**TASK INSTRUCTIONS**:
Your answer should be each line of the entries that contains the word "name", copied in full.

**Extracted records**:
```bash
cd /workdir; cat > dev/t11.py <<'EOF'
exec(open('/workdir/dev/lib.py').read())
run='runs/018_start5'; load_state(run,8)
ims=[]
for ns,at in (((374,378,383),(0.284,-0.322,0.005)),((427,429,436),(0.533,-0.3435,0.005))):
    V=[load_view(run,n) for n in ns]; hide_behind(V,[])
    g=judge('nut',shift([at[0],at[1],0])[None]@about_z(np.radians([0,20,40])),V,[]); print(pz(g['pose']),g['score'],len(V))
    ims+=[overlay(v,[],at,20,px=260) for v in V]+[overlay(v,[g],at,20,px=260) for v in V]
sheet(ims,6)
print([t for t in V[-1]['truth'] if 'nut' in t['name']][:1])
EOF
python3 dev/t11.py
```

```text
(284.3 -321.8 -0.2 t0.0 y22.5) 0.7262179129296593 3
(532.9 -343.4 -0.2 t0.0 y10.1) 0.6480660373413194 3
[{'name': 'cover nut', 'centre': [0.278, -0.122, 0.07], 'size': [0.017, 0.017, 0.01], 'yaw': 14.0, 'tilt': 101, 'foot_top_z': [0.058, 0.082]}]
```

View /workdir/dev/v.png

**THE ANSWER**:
print([t for t in V[-1]['truth'] if 'nut' in t['name']][:1])
[{'name': 'cover nut', 'centre': [0.278, -0.122, 0.07], 'size': [0.017, 0.017, 0.01], 'yaw': 14.0, 'tilt': 101, 'foot_top_z': [0.058, 0.082]}]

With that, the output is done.